‘Green’ spaces may worsen global warming
Turfgrass management can create more greenhouse gas than plants remove from atmosphere, study finds.
NOTE TO EDITORS: The original version of this story, posted Jan. 19, has been updated here to reflect the correction of a spreadsheet error in the scientific paper regarding carbon dioxide emissions during lawn maintenance.
Dispelling the notion that urban “green” spaces help counteract greenhouse gas emissions, new research has found – in Southern California at least – that total emissions might be lower if lawns did not exist.
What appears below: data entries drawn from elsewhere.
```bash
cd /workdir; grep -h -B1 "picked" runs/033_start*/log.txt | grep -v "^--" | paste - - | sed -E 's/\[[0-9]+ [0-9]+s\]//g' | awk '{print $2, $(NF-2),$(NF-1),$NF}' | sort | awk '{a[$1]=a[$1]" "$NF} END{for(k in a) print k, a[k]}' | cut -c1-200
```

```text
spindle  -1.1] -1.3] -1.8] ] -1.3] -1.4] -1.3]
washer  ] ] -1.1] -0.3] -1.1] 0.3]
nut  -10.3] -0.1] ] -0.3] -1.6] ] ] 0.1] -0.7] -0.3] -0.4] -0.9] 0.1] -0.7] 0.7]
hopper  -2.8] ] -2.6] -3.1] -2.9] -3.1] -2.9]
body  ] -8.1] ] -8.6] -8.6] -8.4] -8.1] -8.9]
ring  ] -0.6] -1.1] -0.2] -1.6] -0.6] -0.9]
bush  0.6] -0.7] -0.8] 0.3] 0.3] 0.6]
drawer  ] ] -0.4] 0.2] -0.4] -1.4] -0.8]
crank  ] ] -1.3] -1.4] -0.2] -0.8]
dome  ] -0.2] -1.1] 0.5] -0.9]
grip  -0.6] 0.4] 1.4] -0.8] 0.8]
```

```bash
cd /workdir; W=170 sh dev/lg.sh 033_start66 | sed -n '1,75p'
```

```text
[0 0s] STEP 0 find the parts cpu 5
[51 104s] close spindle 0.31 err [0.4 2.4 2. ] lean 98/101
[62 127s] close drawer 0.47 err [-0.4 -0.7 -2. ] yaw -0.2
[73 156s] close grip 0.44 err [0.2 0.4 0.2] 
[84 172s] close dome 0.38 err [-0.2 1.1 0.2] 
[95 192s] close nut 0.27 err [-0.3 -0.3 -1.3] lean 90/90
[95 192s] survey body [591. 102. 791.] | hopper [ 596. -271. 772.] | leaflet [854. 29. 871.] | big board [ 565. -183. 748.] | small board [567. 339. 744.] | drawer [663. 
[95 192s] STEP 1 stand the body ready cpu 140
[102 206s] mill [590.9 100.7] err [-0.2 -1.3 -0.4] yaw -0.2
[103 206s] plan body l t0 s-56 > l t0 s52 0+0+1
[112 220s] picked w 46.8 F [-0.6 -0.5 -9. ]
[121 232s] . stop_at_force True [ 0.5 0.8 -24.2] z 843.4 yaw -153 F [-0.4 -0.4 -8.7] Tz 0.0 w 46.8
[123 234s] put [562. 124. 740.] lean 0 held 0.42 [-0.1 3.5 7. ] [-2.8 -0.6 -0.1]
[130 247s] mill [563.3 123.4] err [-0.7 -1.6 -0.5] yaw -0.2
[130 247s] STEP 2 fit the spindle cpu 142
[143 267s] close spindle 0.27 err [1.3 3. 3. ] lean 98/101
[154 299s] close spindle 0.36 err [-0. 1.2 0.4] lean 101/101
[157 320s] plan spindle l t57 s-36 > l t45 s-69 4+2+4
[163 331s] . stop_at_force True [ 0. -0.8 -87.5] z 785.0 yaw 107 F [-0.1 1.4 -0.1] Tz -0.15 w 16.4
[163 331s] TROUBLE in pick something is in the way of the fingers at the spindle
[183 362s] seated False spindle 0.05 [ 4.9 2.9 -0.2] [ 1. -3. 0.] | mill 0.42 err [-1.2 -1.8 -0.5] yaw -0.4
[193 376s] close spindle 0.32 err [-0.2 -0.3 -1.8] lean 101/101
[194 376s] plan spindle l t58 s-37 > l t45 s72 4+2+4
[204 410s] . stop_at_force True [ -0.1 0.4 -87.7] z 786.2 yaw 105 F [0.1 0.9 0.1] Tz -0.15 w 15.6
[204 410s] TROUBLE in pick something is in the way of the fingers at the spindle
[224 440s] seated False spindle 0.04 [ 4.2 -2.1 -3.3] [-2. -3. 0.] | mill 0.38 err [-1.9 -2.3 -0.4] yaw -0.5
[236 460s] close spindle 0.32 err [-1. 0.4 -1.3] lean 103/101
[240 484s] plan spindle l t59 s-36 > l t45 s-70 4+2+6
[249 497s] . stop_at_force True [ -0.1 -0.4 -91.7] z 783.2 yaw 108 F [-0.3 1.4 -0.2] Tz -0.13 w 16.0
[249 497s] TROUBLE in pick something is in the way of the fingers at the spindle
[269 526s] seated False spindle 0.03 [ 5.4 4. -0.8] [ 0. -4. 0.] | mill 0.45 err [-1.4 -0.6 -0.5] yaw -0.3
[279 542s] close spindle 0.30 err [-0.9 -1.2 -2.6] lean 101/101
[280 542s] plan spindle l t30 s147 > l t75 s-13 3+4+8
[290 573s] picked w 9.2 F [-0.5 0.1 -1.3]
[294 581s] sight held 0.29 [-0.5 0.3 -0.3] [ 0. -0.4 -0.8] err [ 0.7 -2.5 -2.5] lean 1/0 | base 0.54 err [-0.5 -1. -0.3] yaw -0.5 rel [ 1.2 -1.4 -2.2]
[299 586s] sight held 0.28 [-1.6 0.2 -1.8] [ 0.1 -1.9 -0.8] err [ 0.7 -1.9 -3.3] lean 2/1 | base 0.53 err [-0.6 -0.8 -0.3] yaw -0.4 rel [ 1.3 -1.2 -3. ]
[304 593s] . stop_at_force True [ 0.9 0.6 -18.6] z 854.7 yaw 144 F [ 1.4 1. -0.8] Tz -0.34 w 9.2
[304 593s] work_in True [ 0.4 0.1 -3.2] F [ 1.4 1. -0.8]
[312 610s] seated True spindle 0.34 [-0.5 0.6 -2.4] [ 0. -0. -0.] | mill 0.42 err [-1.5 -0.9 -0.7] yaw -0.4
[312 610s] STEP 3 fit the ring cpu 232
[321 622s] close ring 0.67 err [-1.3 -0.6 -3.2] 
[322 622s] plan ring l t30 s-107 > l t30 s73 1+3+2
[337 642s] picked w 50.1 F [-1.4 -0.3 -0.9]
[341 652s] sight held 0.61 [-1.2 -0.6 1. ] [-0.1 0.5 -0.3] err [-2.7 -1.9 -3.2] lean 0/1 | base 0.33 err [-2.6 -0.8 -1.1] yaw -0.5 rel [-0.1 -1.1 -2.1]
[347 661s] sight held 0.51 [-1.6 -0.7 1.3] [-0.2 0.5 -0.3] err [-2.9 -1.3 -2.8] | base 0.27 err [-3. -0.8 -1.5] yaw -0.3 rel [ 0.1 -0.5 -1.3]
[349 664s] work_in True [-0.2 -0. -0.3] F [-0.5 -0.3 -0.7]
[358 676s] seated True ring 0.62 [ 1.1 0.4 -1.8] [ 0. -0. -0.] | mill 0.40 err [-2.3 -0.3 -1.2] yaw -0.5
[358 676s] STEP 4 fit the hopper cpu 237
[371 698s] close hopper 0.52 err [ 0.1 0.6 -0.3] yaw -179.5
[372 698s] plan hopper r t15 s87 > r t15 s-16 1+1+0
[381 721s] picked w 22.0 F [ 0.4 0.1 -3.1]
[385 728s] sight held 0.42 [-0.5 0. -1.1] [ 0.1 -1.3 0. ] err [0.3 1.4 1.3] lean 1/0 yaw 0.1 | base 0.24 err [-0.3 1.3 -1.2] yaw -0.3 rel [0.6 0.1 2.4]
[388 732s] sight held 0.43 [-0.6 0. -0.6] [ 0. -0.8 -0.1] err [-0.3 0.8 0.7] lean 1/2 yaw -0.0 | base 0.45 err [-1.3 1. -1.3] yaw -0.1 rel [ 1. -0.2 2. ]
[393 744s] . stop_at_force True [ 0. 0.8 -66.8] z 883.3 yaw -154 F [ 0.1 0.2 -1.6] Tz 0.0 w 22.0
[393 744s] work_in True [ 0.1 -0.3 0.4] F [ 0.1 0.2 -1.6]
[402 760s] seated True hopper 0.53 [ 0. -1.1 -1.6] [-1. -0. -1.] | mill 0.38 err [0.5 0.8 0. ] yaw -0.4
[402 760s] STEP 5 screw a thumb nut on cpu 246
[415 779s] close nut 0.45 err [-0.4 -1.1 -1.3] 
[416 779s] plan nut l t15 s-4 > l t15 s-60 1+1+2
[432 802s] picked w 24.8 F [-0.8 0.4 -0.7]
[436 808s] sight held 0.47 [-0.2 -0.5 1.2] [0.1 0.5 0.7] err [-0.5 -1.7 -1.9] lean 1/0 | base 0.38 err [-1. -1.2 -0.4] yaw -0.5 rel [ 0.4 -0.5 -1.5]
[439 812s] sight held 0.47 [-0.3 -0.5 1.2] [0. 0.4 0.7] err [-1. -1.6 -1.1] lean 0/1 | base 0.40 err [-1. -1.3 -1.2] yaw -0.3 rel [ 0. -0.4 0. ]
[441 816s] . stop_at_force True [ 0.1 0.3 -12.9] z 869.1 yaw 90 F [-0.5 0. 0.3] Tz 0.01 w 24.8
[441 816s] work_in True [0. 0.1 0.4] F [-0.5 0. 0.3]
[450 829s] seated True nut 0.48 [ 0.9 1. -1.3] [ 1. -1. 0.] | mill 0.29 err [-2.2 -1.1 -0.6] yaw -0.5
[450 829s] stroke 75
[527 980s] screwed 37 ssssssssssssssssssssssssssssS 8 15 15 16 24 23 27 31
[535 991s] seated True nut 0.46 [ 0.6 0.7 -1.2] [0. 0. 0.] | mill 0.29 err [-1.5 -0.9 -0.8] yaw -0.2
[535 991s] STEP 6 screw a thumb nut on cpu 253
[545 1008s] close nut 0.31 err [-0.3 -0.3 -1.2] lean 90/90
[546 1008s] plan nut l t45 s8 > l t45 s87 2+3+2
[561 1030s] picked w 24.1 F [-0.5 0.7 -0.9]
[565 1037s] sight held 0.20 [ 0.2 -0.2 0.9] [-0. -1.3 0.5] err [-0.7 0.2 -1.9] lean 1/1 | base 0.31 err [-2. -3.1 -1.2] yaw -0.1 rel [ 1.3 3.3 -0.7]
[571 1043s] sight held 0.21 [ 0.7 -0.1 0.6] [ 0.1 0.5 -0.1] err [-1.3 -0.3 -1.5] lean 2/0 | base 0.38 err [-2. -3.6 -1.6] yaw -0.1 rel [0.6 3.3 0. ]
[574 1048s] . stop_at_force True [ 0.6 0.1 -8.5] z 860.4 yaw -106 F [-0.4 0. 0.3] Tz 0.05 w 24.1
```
Turfgrass lawns help remove carbon dioxide from the atmosphere through photosynthesis and store it as organic carbon in soil, making them important “carbon sinks.” However, greenhouse gas emissions from fertilizer production, mowing, leaf blowing and other lawn management practices are similar to or greater than the amount of carbon stored by ornamental grass in parks, a UC Irvine study shows. These emissions include nitrous oxide released from soil after fertilization. Nitrous oxide is a greenhouse gas that’s 300 times more powerful than carbon dioxide, the Earth’s most problematic climate warmer.
“Lawns look great – they’re nice and green and healthy, and they’re photosynthesizing a lot of organic carbon. But the carbon-storing benefits of lawns can be counteracted by greenhouse gas emissions,” says Amy Townsend-Small, Earth system science postdoctoral researcher and lead author of the study, forthcoming in the journal Geophysical Research Letters.
The research results are important to greenhouse gas legislation being negotiated. “We need this kind of carbon accounting to help reduce global warming,” Townsend-Small says. “The current trend is to count the carbon sinks and forget about the greenhouse gas emissions, but it clearly isn’t enough.”
Turfgrass is increasingly widespread in urban areas and covers 1.9 percent of land in the continental U.S., making it the most common irrigated crop.
In the study, Townsend-Small and colleague Claudia Czimczik analyzed grass in four parks near Irvine, Calif. Each park contained two types of turf: ornamental lawns (picnic areas) that are largely undisturbed, and athletic fields (soccer and baseball) that are trampled and replanted and aerated frequently.
The researchers evaluated soil samples over time to ascertain carbon storage, or sequestration, and they determined nitrous oxide emissions by sampling air above the turf. Then they calculated carbon dioxide emissions resulting from fuel consumption, irrigation and fertilizer production using information about lawn upkeep from park officials and contractors.
The study showed that nitrous oxide emissions from lawns were comparable to those found in agricultural farms, which are among the largest emitters of nitrous oxide globally.
In ornamental lawns, nitrous oxide emissions from fertilization offset just 10 percent to 30 percent of carbon sequestration. But fossil fuel consumption for management, the researchers calculated, released almost as much or more carbon dioxide than the plots could take up, depending on management intensity. Athletic fields fared even worse, because – due to soil disruption by tilling and resodding – they didn’t trap nearly as much carbon as ornamental grass but required the same emissions-producing care.
“It’s unlikely for these lawns to act as net greenhouse gas sinks because too much energy is used to maintain them,” Townsend-Small says.
Previous studies have documented lawns storing carbon, but this research was the first to compare carbon sequestration to nitrous oxide and carbon dioxide emissions from lawn grooming practices.
The UCI study was supported by the Kearney Foundation of Soil Science and the U.S. Department of Agriculture.